Noi che viviamo compatti. Blaterando contratti nel vuoto. Noi litighiamo ogni volta abbaiando per poco. Nelle stanze seminiamo vestiti. Le cinture le scarpe i capelli. Noi che aggrappati restiamo. Resistendo alla piena. Con gli ombrelli alla pioggia all’estremo. Sempre uniti o distanti. Instupiditi o distratti. Sopraffatti. Conduciamo in coraggio il percorso. Alla fine alla curva all’incrocio. La salita il fosso l’abisso. La montagna a scalare. Ogni colpo lasciato ogni treno. Ogni sogno o speranza perduta. Ogni uomo per strada. Ogni donna. Con un gancio legato a una corda. Noi solleviamo ogni giorno. La trincea dell’assalto e la guerra. Noi che laviamo lenzuola. E stiriamo le pieghe gli stracci. Salutiamo educati il vicino. Cuochi ai fornelli. Operai incolonnati. Studenti. Come tanti impiegati. Massa amorfa del nulla. Macerata dal quando. Che poi suona per tutti. Alle cinque la sveglia. Ci leviamo ogni giorno. Mentre l’alba arrossisce. Assonnati. Gli occhi bassi all’asfalto. Mani in tasca e la nebbia. Ogni volta daccapo. Come il fumo il vapore. Una ruota di pozzo. La ghiera dell’ora.
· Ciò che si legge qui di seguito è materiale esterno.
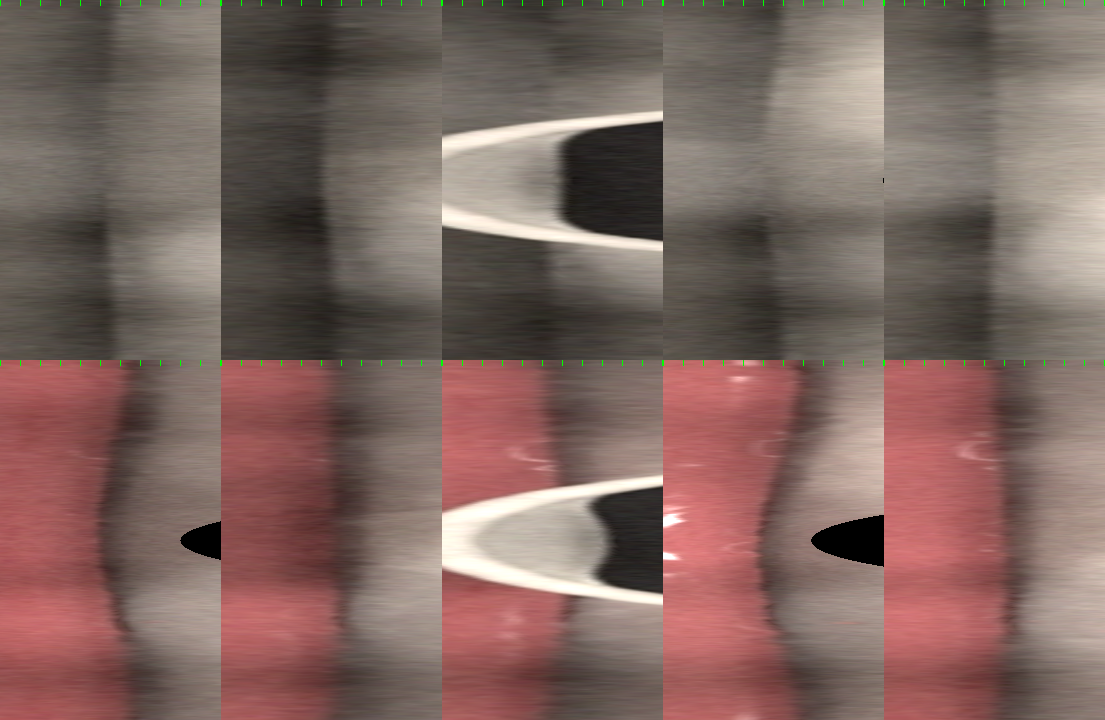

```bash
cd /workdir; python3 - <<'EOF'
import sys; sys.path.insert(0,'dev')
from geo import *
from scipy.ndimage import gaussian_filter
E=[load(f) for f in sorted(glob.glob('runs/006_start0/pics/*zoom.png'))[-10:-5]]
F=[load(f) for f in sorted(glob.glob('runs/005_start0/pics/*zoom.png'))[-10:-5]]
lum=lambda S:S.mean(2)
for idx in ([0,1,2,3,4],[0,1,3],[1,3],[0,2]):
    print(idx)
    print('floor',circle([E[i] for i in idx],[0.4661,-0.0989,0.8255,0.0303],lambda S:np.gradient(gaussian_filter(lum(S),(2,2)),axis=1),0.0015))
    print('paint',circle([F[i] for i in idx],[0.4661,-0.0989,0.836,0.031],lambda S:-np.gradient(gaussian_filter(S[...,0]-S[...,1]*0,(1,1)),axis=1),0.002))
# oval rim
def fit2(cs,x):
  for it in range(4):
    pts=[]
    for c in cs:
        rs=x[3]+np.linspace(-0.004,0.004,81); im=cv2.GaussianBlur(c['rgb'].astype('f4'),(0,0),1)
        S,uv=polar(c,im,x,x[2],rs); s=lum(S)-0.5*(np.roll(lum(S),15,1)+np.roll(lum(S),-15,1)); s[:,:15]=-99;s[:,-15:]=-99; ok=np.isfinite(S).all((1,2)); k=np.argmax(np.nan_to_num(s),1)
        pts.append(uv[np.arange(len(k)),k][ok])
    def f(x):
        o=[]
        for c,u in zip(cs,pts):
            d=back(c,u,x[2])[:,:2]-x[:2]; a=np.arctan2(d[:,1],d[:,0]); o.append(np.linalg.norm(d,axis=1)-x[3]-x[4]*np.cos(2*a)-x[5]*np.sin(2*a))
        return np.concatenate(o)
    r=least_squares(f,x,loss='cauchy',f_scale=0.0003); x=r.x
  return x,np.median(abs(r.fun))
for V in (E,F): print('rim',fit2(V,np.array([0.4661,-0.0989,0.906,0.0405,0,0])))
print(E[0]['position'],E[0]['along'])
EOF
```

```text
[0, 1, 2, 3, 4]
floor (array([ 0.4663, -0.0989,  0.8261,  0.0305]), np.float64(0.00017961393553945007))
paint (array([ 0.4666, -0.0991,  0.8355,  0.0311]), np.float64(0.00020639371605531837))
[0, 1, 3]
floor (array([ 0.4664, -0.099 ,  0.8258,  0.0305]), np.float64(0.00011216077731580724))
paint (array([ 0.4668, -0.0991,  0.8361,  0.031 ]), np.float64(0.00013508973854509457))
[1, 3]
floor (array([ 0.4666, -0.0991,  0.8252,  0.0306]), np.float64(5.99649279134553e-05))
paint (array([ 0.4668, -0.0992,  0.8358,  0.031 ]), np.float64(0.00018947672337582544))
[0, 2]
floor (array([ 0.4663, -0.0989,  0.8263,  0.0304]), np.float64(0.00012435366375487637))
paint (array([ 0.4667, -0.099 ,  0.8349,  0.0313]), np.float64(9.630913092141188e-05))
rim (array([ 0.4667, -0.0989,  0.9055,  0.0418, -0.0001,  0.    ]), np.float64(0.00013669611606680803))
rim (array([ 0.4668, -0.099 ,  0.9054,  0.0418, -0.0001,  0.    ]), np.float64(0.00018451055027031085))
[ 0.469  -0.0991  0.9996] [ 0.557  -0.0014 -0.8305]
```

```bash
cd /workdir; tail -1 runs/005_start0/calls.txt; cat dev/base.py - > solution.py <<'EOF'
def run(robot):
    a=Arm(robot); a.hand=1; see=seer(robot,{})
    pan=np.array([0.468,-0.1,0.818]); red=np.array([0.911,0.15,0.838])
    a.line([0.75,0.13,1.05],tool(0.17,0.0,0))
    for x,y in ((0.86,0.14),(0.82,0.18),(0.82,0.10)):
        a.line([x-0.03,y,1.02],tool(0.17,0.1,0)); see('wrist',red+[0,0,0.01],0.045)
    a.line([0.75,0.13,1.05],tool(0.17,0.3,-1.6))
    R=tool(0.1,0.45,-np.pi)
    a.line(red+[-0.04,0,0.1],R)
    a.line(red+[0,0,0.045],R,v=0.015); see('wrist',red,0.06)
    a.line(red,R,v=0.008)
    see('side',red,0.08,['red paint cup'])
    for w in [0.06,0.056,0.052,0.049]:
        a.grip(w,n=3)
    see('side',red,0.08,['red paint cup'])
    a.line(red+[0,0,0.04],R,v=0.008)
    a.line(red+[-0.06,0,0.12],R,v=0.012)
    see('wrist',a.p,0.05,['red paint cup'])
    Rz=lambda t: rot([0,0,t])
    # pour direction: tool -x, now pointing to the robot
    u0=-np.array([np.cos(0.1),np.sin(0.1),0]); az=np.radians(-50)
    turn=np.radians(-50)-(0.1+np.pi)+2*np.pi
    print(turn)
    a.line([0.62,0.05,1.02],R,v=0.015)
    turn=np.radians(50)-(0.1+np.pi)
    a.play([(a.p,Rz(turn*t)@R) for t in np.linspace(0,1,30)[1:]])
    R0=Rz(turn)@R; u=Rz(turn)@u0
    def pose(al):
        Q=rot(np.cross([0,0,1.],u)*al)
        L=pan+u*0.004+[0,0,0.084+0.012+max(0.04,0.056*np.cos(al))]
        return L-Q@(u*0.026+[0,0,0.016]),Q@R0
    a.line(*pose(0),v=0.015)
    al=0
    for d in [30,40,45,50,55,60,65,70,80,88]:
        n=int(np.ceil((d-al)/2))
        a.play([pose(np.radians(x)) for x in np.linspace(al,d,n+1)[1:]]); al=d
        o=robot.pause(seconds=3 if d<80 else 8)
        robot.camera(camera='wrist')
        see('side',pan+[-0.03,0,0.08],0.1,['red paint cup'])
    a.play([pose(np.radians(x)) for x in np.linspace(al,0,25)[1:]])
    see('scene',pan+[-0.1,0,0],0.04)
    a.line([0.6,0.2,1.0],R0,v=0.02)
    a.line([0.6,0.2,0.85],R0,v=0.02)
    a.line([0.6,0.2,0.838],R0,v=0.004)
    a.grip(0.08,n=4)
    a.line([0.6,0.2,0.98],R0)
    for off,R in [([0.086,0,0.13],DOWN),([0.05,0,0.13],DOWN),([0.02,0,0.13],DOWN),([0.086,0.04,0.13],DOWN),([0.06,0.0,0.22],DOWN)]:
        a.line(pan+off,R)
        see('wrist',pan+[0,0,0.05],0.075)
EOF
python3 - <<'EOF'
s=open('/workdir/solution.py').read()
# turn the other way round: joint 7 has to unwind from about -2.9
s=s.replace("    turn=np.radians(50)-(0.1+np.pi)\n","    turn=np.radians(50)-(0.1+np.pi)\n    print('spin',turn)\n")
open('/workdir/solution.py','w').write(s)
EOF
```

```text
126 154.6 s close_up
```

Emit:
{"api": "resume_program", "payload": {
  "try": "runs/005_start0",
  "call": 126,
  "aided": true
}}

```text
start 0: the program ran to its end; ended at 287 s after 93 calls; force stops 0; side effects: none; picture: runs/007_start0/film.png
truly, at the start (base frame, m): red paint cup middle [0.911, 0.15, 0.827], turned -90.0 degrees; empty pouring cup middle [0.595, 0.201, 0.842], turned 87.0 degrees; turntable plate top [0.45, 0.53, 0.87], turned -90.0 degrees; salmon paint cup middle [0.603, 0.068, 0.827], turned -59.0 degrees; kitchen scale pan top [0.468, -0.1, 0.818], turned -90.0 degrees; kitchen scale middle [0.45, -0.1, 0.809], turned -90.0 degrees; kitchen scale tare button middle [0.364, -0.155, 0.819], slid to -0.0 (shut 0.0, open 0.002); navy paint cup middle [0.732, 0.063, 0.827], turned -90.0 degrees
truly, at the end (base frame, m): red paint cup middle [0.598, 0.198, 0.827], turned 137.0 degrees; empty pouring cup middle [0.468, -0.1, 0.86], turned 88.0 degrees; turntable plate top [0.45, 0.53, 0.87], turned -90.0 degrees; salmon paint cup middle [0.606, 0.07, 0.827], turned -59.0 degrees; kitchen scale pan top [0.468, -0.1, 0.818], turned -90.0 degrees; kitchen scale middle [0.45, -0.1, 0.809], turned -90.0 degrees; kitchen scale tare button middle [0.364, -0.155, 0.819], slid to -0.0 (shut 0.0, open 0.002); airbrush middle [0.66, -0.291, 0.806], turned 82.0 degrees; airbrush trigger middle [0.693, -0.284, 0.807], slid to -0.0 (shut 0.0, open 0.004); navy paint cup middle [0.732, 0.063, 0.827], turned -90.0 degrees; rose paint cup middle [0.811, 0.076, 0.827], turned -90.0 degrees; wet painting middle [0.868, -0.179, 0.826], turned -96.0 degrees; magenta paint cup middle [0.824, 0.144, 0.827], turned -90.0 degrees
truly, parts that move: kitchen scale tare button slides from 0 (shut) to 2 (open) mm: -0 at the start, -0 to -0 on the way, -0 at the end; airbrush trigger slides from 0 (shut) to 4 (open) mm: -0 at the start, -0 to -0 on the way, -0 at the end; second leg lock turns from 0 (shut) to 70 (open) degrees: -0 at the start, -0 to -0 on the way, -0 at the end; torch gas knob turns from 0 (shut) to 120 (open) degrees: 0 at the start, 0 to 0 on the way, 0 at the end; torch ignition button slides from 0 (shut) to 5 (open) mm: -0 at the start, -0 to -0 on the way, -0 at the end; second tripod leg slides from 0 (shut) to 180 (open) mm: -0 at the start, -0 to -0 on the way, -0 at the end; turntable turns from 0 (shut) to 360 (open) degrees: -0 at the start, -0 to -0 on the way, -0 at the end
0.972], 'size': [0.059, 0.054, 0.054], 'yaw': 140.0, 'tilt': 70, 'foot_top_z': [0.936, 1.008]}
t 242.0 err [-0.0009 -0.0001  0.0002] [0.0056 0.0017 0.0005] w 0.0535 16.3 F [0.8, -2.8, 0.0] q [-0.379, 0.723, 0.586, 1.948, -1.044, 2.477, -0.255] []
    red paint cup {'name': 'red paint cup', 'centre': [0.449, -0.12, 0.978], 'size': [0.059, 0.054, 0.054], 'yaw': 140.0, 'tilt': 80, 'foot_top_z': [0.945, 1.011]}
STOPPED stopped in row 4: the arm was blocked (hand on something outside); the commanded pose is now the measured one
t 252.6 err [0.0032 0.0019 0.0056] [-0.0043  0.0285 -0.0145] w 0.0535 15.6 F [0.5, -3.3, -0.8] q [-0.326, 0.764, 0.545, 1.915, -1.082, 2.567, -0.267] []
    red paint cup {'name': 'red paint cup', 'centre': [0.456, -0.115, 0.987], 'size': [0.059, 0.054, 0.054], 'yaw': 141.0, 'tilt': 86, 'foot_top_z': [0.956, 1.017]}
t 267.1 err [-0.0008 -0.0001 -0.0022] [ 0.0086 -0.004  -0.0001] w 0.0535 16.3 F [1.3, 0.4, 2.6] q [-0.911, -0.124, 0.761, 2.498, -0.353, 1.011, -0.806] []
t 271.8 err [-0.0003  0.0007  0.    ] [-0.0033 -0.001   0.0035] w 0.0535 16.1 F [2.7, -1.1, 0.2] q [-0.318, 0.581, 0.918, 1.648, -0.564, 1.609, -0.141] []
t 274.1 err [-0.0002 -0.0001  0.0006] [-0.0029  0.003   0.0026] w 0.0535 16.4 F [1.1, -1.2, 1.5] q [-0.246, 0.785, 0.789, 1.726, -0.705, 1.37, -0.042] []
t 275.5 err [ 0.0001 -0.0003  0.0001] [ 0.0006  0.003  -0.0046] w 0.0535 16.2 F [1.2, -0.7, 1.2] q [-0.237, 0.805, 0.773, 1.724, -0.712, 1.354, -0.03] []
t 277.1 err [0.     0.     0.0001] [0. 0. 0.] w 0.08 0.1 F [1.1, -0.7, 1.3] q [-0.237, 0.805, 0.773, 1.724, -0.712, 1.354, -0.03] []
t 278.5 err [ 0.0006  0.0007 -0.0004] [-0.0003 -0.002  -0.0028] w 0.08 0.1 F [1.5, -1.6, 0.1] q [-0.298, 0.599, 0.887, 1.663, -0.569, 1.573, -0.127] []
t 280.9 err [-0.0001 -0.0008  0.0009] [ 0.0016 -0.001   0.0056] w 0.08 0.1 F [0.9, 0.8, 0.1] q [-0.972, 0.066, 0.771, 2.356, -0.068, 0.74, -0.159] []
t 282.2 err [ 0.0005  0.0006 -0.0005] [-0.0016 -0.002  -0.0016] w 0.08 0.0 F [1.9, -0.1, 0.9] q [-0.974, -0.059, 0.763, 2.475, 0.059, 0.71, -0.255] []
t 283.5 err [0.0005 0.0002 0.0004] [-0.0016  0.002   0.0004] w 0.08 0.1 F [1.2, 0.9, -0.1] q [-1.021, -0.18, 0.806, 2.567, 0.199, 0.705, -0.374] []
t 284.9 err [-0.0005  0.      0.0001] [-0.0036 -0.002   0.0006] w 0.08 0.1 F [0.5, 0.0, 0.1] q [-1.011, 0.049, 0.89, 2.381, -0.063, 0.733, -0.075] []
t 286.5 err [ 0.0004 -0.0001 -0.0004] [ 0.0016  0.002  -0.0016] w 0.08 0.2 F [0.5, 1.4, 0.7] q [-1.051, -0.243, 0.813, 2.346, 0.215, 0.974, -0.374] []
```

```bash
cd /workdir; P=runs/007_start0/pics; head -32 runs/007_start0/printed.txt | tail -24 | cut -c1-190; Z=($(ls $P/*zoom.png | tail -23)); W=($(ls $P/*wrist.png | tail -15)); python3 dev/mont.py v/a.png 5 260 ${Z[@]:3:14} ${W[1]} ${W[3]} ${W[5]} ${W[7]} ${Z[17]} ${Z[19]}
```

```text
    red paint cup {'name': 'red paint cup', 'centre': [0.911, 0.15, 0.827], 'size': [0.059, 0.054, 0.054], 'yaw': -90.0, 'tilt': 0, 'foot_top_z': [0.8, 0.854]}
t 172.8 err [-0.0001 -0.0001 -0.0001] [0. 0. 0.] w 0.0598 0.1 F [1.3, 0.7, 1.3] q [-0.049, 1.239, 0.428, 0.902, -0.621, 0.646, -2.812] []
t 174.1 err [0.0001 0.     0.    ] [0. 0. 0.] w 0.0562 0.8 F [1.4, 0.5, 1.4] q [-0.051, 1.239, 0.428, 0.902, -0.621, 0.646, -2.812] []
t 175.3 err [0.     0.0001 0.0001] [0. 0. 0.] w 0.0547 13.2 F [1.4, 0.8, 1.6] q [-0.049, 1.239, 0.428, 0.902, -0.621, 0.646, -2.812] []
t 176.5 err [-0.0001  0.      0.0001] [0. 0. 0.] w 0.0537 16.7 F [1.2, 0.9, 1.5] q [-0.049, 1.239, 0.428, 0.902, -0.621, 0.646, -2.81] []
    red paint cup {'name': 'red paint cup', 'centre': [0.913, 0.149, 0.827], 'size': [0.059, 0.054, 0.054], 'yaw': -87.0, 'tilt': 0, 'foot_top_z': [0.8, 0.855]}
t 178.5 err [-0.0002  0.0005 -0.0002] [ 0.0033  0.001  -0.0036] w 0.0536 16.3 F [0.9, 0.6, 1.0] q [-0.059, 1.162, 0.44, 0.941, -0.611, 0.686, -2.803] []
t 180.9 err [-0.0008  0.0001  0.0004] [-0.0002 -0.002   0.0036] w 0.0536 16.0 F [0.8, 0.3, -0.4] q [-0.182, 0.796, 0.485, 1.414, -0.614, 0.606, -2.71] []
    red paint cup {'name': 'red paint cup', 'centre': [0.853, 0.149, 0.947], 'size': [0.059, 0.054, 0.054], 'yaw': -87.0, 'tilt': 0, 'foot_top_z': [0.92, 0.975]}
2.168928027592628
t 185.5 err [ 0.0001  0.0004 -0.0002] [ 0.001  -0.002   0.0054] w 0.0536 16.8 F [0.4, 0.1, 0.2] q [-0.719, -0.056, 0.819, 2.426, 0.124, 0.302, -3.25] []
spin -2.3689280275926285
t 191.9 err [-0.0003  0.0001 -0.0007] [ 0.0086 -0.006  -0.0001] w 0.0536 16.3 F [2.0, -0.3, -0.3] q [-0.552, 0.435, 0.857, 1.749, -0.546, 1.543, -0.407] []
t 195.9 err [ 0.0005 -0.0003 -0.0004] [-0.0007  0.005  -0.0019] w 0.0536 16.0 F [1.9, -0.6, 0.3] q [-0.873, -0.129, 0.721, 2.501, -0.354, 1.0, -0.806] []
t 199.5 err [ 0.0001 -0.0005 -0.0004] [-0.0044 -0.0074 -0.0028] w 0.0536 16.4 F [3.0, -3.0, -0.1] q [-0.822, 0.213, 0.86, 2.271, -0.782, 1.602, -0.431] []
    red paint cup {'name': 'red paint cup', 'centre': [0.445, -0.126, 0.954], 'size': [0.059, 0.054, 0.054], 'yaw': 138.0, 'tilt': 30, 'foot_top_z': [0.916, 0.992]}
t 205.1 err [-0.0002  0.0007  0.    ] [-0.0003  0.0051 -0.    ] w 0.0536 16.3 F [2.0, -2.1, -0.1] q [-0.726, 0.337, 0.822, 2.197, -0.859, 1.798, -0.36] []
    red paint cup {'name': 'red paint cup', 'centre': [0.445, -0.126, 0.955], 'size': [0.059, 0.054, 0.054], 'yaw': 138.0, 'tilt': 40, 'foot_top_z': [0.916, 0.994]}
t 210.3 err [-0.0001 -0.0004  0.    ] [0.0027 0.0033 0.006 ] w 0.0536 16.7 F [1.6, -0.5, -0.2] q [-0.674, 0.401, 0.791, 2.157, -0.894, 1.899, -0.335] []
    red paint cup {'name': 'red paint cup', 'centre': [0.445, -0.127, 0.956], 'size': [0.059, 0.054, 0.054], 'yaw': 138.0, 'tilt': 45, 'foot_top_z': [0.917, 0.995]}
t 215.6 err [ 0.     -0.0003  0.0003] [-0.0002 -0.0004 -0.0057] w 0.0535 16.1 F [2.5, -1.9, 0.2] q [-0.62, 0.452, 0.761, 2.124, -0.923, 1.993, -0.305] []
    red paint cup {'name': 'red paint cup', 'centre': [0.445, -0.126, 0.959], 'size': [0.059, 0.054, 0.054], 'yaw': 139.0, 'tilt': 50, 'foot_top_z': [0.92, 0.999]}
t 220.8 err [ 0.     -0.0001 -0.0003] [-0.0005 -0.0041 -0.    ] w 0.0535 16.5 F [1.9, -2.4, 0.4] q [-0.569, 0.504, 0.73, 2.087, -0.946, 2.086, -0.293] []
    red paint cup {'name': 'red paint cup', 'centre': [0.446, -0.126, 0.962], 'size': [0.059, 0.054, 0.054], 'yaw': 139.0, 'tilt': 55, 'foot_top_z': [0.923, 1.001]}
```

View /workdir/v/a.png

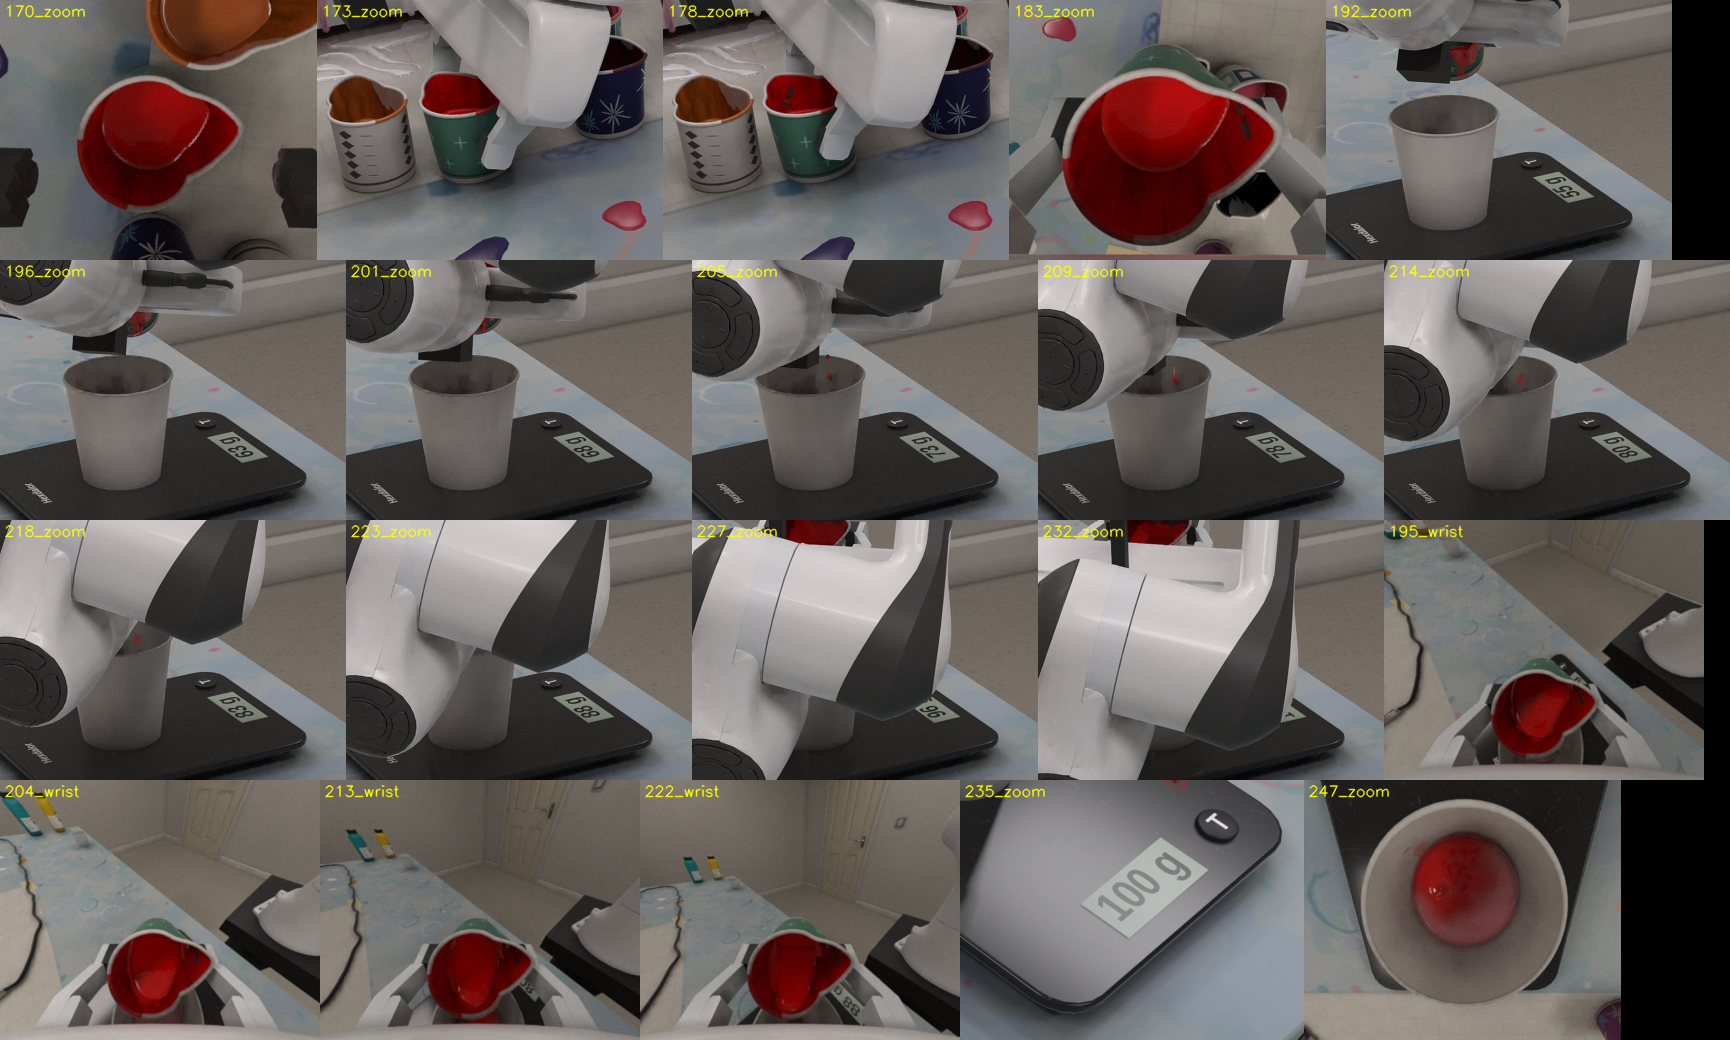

Crepitare di neve d’inverno. Afa d’estate. Olio giallo a inondare. Noi che per l’ultimo soffio. I remi a vogare. Affogati navigando nel mare. Saccheggiamo assetati. L’infinito del niente a echeggiare.
Crepitare di sillabe
Crepitare di sillabe distratte
innumerevoli nomi a chili
legati esatti transitati
nel neo bruno dei vostri pronomi
nei varchi stesi sulle acque
nelle esequie di processi verbali
trascritti per sublime sintesi dei fatti.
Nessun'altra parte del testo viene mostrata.